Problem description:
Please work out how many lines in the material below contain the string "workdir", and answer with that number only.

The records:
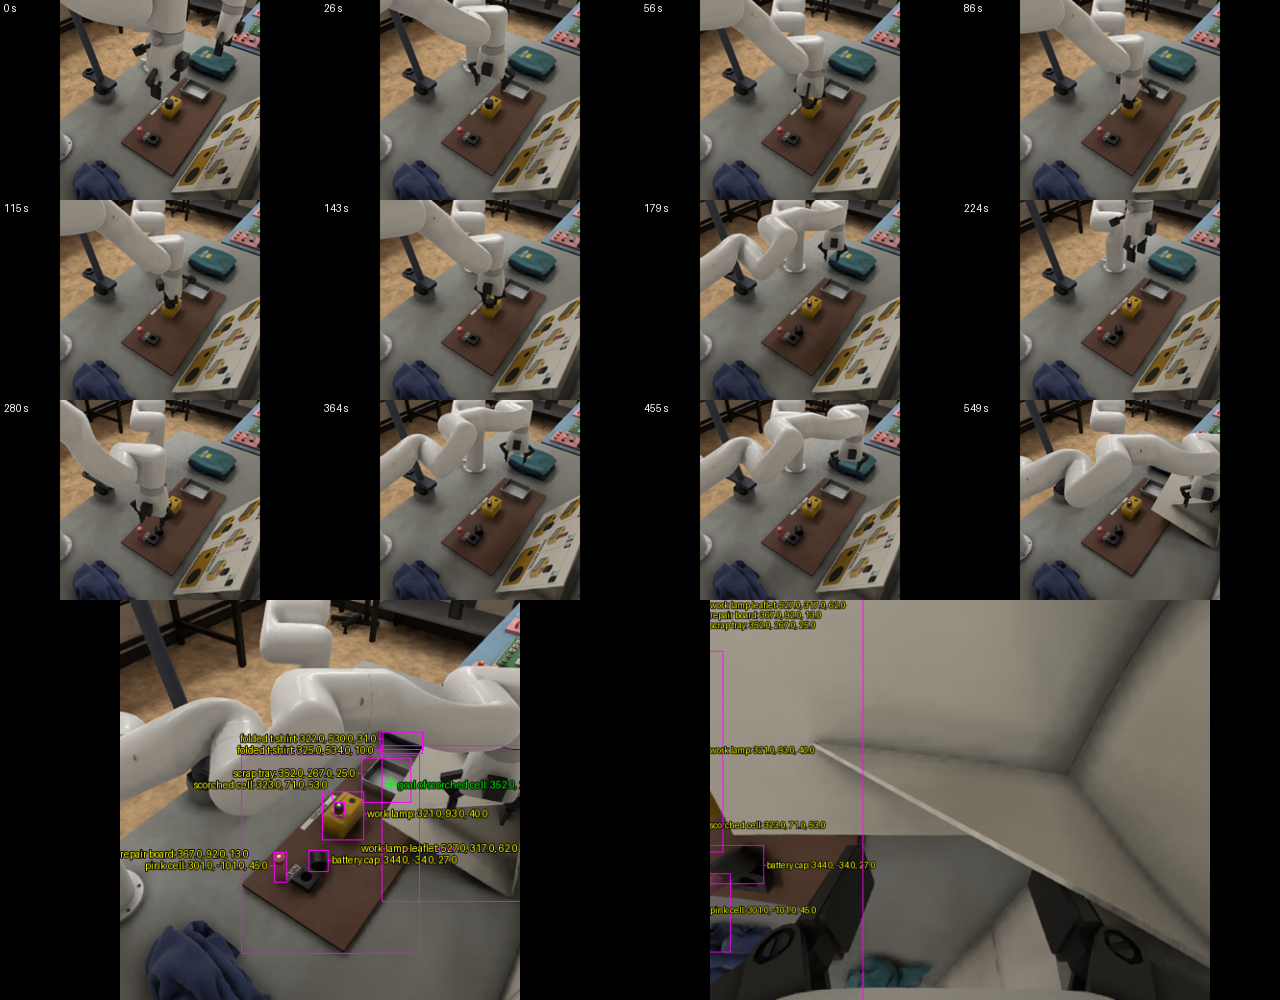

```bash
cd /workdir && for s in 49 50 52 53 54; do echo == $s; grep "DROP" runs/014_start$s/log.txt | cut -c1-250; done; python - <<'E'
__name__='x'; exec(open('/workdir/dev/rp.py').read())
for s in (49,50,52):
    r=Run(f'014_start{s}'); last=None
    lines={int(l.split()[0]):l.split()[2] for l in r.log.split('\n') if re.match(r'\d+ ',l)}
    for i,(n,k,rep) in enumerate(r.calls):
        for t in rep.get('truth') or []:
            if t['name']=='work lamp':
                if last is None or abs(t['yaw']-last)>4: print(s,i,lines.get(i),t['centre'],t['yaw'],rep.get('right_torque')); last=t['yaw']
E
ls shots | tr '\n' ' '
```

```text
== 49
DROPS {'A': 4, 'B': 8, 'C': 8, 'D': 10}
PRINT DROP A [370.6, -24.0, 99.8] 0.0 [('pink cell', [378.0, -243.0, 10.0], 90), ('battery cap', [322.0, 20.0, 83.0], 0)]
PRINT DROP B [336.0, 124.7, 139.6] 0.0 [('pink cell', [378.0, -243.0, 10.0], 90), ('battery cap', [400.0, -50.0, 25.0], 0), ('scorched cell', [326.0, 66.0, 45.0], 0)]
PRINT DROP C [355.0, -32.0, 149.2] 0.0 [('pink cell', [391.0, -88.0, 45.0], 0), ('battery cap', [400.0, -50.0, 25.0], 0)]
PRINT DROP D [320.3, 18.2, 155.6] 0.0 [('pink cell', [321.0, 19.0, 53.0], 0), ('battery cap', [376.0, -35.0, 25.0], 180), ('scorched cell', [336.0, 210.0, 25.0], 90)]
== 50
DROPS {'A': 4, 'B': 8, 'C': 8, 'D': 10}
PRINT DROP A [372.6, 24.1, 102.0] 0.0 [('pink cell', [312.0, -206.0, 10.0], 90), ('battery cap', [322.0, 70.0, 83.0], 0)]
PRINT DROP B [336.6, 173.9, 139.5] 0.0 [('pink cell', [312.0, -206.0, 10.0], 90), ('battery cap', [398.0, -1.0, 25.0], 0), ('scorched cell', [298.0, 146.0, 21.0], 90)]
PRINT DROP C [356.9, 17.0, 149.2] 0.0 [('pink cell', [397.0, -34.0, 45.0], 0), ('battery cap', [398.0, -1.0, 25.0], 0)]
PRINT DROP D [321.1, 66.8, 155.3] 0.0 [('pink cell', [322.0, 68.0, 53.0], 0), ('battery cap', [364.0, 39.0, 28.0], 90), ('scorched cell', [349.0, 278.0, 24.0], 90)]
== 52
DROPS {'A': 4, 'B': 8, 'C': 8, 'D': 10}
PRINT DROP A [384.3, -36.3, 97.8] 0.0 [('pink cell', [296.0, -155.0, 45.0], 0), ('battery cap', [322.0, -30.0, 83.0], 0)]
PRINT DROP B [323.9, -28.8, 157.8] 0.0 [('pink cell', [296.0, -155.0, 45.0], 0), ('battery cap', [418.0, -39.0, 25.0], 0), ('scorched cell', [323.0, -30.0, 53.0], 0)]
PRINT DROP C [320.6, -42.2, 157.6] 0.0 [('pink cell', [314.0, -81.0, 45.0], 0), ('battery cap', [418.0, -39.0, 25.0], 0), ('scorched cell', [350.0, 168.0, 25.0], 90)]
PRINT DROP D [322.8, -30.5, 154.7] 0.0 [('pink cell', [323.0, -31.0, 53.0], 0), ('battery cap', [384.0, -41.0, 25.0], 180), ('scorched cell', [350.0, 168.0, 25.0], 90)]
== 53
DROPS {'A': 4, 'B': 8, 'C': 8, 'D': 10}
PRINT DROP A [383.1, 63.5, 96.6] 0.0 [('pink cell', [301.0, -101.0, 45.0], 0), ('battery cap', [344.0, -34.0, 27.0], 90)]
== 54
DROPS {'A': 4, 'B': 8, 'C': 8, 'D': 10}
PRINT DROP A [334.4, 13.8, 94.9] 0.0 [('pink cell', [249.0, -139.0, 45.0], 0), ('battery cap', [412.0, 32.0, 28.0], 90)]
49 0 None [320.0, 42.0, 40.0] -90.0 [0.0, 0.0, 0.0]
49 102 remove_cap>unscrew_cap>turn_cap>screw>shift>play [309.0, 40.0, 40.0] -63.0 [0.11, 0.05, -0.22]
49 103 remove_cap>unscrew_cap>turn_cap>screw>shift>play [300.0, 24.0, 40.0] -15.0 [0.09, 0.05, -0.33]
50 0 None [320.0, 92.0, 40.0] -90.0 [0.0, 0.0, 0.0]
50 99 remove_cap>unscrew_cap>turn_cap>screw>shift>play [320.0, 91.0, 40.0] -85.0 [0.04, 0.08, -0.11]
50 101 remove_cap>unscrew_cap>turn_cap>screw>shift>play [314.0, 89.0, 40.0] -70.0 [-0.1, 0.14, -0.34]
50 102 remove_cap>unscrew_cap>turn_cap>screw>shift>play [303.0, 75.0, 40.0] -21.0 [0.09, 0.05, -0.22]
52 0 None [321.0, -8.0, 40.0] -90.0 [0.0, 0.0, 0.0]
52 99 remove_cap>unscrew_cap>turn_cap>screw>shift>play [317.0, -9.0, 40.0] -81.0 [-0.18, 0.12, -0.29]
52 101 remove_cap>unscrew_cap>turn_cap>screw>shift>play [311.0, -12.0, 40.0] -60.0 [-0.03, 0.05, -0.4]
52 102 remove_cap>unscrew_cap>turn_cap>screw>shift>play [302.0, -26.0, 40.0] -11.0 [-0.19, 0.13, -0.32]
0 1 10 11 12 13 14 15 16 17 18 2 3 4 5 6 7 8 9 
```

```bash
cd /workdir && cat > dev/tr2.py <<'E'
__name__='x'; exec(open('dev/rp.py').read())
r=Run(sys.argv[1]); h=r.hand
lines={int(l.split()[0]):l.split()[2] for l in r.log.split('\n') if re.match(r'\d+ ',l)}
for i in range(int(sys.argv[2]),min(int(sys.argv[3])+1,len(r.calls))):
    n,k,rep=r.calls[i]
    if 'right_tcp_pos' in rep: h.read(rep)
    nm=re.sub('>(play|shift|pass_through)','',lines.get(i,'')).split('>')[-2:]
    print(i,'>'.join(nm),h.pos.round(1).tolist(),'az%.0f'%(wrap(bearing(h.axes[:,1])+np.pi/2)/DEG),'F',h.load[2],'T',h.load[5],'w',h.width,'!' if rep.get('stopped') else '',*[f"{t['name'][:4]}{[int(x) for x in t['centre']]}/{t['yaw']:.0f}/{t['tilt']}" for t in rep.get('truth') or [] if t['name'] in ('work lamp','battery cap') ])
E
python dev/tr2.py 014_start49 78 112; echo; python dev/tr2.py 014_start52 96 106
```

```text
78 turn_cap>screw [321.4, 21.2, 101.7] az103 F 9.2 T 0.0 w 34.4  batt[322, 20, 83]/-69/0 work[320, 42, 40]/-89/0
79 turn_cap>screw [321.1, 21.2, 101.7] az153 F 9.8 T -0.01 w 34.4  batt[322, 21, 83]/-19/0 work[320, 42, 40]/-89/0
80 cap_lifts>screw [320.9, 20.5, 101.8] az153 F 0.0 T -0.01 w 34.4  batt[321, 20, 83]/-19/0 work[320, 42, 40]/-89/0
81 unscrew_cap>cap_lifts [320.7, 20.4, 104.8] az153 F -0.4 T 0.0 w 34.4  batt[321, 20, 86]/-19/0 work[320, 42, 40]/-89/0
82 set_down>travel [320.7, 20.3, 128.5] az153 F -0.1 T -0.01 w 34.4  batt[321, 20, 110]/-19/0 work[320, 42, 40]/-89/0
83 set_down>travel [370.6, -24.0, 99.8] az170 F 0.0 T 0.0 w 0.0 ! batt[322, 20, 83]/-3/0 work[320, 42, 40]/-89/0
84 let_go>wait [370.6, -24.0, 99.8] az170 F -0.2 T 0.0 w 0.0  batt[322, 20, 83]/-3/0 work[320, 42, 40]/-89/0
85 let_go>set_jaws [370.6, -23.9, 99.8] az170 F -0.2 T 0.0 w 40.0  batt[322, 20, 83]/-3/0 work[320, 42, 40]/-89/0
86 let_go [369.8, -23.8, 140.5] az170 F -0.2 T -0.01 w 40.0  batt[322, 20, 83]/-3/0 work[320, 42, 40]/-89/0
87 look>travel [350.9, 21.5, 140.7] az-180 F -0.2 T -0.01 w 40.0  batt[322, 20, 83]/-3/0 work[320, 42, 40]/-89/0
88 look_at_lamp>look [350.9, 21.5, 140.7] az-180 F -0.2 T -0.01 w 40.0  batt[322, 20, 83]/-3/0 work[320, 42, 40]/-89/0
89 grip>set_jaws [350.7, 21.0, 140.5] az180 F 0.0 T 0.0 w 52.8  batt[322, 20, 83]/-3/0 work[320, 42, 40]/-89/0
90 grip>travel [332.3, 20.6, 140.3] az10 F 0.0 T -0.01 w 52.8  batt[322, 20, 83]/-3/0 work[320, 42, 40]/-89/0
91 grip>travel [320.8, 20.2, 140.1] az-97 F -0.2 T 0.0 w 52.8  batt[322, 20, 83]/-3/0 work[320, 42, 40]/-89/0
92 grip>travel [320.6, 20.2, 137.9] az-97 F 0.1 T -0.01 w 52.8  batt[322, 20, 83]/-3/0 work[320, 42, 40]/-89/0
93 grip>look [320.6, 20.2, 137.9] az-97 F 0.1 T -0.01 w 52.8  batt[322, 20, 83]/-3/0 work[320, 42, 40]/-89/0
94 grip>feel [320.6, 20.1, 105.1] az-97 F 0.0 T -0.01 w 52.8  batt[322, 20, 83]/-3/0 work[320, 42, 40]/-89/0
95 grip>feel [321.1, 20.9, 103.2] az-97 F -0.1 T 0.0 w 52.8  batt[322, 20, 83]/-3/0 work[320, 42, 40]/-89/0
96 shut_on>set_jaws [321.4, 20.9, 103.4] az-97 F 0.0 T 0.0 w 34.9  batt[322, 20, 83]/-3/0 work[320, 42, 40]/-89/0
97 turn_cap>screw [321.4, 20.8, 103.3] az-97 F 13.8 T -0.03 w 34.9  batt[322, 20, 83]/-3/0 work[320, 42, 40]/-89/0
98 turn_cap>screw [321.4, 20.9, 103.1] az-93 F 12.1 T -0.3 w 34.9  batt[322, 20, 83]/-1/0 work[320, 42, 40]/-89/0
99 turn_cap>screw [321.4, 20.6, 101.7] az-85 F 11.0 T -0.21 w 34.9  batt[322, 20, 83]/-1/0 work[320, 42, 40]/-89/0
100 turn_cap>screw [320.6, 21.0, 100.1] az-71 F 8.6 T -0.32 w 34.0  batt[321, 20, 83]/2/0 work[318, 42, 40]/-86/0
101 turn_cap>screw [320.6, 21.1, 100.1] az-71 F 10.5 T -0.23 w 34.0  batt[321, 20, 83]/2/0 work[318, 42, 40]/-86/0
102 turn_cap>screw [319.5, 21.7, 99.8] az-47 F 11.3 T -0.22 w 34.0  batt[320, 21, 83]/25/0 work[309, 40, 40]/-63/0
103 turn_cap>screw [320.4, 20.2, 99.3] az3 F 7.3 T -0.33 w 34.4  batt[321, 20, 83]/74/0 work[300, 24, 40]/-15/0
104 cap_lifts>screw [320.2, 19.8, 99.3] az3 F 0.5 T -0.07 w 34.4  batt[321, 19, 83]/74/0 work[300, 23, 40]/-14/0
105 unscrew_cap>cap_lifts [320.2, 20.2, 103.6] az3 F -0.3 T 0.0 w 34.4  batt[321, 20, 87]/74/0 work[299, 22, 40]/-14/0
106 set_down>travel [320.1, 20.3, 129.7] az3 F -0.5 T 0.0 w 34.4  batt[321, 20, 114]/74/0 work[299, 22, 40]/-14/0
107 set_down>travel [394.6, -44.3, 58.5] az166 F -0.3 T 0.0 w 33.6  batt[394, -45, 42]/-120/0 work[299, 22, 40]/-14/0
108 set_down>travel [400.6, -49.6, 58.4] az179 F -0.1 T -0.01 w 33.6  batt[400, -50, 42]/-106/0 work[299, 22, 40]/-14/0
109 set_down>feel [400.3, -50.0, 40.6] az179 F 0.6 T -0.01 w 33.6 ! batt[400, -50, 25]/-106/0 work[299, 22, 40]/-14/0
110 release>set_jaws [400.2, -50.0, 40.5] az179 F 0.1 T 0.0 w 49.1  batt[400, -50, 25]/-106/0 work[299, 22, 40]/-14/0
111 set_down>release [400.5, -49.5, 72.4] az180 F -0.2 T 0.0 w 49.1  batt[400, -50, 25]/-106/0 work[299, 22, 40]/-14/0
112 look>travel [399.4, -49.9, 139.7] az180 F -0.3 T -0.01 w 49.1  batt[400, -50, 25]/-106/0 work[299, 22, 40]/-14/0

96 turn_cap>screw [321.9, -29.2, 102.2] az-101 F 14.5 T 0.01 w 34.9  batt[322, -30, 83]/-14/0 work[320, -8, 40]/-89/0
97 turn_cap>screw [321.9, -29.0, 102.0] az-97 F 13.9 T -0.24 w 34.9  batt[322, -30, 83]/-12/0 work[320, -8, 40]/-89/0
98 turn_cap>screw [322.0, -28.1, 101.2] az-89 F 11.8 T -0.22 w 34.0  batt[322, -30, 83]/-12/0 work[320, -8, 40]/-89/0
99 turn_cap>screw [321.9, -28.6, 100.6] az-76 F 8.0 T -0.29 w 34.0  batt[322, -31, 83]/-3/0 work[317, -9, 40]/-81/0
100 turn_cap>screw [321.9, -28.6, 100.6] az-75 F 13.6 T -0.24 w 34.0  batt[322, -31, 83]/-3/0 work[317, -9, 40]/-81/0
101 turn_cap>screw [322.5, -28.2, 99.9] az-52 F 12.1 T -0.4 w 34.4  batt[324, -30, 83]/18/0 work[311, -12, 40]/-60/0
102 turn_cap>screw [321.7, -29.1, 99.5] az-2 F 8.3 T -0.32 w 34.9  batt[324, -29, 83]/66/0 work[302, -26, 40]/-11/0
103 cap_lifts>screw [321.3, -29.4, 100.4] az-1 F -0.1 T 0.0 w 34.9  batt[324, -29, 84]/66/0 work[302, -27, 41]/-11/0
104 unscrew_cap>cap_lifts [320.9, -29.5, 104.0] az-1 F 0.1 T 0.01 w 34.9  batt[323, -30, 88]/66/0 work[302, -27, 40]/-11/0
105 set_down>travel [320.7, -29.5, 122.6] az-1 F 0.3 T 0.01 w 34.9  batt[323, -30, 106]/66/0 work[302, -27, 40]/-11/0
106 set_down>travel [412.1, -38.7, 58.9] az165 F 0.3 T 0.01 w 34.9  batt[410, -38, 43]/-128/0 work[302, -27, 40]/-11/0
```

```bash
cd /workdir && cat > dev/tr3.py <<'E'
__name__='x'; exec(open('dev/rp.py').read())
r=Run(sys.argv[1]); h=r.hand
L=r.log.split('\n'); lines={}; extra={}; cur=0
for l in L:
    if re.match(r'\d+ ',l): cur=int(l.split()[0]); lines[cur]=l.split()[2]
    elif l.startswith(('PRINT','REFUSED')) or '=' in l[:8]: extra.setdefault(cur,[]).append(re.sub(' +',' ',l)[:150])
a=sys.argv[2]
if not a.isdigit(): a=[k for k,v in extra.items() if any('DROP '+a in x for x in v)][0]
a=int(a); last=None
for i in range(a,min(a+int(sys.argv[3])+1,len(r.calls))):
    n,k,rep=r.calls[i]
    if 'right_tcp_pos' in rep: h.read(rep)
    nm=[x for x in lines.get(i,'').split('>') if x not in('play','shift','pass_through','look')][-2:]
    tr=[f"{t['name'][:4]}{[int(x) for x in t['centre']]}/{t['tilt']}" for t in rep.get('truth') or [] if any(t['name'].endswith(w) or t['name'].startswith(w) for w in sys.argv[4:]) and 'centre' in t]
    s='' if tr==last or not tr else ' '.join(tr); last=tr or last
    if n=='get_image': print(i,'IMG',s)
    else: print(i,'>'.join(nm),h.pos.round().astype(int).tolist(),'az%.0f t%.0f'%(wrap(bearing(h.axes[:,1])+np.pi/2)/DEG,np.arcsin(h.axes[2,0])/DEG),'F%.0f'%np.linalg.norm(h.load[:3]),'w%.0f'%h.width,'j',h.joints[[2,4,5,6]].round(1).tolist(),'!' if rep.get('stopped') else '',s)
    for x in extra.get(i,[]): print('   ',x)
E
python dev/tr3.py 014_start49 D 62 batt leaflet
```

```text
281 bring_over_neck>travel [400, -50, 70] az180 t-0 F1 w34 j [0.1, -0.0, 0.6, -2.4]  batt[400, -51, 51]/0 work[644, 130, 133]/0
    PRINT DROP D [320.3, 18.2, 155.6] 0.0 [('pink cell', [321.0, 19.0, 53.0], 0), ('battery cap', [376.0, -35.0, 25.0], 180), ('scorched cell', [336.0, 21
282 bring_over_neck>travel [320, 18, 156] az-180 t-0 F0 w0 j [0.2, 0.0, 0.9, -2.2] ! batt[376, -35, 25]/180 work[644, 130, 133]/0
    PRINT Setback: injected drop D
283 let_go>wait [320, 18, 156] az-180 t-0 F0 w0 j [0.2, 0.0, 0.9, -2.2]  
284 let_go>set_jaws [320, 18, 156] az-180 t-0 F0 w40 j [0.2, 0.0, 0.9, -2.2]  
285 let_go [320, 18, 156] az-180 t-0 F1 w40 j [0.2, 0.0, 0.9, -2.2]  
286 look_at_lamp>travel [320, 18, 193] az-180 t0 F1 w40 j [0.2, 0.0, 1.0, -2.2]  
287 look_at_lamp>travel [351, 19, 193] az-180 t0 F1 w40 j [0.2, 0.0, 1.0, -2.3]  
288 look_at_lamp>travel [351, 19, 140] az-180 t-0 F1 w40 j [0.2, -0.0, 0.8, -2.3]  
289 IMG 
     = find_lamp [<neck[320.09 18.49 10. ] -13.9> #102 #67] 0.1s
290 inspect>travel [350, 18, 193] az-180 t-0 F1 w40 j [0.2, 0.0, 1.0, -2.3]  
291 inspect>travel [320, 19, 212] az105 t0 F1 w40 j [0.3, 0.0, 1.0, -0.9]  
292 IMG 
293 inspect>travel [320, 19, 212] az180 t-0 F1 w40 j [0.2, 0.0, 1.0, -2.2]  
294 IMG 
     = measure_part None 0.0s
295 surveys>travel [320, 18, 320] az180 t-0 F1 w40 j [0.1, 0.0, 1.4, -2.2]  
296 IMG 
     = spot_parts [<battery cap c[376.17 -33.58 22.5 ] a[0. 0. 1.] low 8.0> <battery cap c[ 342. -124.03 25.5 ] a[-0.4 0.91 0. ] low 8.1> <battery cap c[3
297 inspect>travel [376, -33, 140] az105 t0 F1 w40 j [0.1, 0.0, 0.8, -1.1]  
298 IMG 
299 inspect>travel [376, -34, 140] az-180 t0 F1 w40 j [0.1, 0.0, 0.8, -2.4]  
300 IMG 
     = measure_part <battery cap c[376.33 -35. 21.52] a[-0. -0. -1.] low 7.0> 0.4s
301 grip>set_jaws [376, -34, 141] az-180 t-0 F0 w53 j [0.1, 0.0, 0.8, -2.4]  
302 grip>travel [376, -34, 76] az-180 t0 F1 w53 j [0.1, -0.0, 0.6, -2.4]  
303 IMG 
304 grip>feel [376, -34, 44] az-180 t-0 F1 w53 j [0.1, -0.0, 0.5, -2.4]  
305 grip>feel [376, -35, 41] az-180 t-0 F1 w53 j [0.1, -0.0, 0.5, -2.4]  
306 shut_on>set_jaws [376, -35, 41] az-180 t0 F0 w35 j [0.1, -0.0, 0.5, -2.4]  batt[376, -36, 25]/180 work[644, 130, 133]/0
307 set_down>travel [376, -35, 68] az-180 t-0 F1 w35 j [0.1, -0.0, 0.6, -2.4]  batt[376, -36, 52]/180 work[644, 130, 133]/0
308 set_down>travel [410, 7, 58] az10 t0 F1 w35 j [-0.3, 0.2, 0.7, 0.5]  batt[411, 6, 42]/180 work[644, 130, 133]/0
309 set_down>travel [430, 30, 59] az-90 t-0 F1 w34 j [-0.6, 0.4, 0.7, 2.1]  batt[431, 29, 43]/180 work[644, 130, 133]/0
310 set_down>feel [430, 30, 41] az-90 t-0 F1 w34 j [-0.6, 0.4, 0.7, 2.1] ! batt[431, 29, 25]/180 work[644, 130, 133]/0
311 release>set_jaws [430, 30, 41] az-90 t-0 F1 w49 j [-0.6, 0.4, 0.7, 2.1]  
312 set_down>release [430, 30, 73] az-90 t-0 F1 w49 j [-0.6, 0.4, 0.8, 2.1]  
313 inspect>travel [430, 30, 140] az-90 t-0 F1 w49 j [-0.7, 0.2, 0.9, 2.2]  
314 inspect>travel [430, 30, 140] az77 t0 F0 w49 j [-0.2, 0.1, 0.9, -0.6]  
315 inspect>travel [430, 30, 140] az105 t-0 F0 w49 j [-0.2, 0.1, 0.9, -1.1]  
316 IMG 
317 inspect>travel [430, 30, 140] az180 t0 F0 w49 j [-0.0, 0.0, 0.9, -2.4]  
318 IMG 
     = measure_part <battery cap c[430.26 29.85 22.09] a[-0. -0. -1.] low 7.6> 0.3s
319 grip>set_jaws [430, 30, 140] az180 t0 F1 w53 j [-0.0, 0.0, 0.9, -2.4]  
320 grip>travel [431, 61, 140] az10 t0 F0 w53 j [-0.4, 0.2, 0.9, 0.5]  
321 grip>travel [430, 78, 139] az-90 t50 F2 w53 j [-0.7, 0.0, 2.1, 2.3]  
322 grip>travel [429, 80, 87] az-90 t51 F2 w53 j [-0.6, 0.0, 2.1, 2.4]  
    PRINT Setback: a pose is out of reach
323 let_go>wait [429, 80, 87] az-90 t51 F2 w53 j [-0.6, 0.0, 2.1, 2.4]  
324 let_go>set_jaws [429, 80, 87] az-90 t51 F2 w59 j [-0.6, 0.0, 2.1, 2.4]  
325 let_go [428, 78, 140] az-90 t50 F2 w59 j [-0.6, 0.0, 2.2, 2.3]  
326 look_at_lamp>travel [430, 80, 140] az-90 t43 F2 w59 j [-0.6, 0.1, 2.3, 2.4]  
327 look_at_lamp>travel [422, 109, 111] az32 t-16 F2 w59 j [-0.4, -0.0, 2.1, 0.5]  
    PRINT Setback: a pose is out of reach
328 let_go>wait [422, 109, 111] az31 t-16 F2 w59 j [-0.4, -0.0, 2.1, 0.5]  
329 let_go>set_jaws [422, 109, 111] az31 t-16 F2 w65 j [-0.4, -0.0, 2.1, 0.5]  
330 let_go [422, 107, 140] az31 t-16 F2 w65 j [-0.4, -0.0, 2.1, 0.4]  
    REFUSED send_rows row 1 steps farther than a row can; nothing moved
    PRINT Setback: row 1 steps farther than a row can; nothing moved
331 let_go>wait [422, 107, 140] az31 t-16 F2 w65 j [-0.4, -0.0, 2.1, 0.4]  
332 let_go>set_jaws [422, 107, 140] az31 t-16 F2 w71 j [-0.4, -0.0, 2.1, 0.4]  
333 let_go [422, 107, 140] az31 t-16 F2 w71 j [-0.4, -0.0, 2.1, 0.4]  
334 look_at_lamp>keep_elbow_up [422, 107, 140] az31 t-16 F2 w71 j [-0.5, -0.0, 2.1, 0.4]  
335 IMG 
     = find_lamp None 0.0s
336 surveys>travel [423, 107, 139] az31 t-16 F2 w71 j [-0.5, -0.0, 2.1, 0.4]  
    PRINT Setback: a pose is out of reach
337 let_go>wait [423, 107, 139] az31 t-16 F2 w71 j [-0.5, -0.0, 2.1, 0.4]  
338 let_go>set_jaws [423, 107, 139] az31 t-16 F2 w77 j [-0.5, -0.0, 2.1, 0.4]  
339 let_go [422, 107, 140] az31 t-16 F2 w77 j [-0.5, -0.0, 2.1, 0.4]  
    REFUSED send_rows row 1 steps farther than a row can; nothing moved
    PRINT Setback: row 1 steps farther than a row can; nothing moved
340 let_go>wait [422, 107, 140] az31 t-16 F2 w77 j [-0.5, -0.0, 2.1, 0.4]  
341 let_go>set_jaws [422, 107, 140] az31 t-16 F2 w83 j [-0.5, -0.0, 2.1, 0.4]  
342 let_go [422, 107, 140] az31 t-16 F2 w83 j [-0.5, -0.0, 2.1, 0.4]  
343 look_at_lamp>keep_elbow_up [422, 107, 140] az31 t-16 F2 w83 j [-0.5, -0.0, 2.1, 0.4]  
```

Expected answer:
4